J'ai dit adieu au boulot. Je me suis même pas vengé de la biatche, elle a eu son au revoir comme tout le monde. Tu ne vaux même pas ma colère. Tu sais que je sais, c'est suffisant.

Faut dire qu'ils avaient fini par me coller le bourdon. Certains, les larmes aux yeux. Jusqu'à ma conservatrice, la femme qui en 6 ans n'a jamais laissé passer la moindre trace d'émotion sur son visage. On s'est croisés dans les toilettes, et on avait l'air un peu con à se laver les mains, et j'ai dit "Merci pour tout, j'ai beaucoup aimé travailler avec vous, et je n'oublierai pas ce que vous avez fait pour moi". Quand elle a voulu ressortir, elle n'a pas réussi à ouvrir la porte, elle poussait au lieu de tirer, avec son bras qui tremblait et son nez qui reniflait. Dans le couloir, elle a repris sa contenance, et elle a fini, royale, par "Vous avez intérêt à terminer votre licence, c'est trop bête de ne pas vous y remettre. Comptez sur moi pour vous le rappeler jusqu'à ce que ce soit fait". On s'aimait bien, mine de rien.

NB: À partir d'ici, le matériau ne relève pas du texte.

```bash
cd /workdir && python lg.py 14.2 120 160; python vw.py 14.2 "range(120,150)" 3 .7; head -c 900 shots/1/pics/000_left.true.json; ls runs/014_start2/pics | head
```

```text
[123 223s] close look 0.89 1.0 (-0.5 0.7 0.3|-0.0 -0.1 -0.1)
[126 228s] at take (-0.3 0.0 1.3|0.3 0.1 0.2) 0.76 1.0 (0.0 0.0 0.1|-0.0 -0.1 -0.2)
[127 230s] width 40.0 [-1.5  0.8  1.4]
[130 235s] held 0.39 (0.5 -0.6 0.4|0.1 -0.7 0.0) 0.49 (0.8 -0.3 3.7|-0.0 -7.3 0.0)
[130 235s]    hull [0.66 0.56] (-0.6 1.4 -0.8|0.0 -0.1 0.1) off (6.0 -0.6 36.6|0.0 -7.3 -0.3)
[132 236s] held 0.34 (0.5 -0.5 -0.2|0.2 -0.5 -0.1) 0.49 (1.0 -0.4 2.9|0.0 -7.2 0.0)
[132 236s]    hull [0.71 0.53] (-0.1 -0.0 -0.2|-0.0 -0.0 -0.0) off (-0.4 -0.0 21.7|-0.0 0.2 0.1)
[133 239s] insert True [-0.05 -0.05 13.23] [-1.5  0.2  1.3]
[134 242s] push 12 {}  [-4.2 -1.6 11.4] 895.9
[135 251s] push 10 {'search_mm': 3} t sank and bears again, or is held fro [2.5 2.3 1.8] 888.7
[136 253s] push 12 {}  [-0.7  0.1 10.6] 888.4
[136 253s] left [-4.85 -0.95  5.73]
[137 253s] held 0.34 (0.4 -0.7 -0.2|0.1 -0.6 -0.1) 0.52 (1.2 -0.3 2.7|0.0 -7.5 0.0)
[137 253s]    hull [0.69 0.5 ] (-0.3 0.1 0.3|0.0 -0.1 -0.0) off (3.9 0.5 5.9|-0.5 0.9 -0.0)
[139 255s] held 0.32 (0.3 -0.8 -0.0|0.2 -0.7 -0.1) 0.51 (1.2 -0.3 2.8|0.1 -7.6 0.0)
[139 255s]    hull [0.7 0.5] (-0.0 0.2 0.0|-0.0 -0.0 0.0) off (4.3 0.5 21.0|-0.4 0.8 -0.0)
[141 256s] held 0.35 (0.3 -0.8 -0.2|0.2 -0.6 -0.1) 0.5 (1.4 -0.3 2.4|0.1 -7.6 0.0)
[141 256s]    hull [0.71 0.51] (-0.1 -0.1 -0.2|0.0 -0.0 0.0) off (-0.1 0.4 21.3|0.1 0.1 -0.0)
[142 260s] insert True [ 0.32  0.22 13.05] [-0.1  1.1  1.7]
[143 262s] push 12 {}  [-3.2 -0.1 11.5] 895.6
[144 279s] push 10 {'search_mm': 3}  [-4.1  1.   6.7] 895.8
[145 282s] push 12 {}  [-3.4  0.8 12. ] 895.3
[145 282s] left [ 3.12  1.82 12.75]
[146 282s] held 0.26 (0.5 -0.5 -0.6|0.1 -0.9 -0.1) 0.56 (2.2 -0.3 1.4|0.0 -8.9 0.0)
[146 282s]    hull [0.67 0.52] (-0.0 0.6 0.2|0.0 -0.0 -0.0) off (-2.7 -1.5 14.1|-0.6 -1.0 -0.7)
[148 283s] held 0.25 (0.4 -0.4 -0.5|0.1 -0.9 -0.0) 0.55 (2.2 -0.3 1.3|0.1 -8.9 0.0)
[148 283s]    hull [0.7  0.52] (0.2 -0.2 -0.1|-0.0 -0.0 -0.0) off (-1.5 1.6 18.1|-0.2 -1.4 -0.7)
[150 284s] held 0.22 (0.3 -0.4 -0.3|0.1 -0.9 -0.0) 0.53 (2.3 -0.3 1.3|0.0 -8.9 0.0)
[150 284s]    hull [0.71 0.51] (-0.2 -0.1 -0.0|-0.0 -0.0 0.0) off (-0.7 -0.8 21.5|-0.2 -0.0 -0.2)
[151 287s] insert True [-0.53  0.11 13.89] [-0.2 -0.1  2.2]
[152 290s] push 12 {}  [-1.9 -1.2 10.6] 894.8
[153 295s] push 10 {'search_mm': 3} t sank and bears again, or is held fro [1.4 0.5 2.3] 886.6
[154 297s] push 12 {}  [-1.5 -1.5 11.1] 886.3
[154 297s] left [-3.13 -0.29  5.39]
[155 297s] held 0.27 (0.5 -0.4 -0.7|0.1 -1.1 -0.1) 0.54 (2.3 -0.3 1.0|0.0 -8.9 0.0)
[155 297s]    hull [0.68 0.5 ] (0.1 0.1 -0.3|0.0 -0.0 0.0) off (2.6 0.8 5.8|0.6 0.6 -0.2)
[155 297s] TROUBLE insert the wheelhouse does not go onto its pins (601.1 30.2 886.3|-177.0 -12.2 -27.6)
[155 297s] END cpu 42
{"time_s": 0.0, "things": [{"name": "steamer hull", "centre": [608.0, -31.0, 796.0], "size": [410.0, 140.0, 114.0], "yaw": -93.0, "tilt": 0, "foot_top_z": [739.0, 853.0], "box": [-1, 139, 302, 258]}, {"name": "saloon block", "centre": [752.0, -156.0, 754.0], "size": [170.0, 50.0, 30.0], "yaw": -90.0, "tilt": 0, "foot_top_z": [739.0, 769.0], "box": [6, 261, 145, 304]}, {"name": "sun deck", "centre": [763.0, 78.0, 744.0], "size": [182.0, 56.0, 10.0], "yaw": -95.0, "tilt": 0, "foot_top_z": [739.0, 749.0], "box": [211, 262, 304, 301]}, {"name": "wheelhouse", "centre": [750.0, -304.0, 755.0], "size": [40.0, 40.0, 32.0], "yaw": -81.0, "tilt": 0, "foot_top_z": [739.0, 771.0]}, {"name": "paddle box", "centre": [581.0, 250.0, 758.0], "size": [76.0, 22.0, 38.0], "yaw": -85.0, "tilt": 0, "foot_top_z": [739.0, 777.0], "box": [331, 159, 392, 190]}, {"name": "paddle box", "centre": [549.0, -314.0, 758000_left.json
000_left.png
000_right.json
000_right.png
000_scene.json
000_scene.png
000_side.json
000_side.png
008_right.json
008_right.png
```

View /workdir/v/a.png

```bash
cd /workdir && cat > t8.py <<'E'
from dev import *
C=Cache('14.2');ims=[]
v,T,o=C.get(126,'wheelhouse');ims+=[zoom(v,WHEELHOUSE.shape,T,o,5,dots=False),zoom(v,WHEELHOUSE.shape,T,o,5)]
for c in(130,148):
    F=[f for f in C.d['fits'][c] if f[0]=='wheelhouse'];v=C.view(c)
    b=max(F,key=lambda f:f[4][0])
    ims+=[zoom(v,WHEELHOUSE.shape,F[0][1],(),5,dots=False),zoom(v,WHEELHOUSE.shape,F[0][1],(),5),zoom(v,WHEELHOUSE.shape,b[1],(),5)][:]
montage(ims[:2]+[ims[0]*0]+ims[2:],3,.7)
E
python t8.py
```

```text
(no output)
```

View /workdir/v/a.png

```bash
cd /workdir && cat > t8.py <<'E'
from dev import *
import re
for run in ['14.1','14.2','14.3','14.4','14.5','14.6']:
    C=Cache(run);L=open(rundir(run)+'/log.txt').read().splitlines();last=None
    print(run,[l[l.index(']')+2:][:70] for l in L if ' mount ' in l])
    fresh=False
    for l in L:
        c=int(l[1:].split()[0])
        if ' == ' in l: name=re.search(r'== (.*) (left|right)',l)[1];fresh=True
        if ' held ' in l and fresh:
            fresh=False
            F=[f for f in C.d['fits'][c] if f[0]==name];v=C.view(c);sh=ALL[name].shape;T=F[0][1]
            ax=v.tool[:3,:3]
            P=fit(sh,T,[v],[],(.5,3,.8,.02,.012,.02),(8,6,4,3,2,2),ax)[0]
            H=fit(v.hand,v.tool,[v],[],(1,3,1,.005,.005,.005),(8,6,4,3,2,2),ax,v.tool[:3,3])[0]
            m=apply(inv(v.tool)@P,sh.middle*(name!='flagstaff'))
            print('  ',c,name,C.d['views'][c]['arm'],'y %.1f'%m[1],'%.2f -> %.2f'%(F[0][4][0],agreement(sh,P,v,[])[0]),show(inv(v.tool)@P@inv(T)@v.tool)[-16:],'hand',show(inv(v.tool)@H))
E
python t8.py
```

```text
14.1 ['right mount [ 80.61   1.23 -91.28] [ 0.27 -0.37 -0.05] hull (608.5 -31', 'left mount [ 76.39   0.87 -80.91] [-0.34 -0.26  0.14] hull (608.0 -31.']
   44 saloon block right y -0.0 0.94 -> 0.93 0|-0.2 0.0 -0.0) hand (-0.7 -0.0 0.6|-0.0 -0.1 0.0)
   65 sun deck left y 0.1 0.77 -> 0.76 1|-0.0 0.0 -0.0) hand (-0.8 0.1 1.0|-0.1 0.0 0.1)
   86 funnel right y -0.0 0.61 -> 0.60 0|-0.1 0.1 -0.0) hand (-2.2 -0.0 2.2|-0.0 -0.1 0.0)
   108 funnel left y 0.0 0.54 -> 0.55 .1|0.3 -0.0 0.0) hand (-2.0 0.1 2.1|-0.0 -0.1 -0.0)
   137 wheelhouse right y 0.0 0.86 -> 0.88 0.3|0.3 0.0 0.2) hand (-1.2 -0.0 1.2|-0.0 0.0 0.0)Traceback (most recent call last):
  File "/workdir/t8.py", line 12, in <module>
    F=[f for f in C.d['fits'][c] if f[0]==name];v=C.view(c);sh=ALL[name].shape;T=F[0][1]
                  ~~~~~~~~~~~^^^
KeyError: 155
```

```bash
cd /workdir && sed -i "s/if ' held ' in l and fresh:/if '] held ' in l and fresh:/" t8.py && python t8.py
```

Help !Aucune idée de la raison qui m'a poussé à faire ça, mais j'ai passé la journée à prendre la médiathèque en photo. Sous tous les angles. Et puis les gens, leurs visages. De bureau en bureau, je les ai enregistrés par surprise. Je suis beaucoup trop sentimental. J'ai fait des bises, j'ai été serré dans des bras. A la fin, je me suis enfermé dix minutes parce que j'avais une putain de sa mère de poussière dans l'oeil, avec toutes ces conneries. J'ai rendu mes clefs et mon badge, et c'était terminé.

J'ai dit adieu à Sigmunda, pour la deuxième fois. Sauf que ce coup-ci, j'ai l'adresse d'un autre analyste dans la poche. Cette andouille a dit "C'est la dernière séance", et moi après j'avais Eddy Mitchell dans la tête.

Et là, j'ai emballé la souris, qui faisait sacrément la gueule. Je lui ai expliqué qu'aucun traité européen ne m'obligeait à percer des trous dans le carton pour qu'elle respire. Et que dans trois ou quatre jours, je la déballerai à Paris.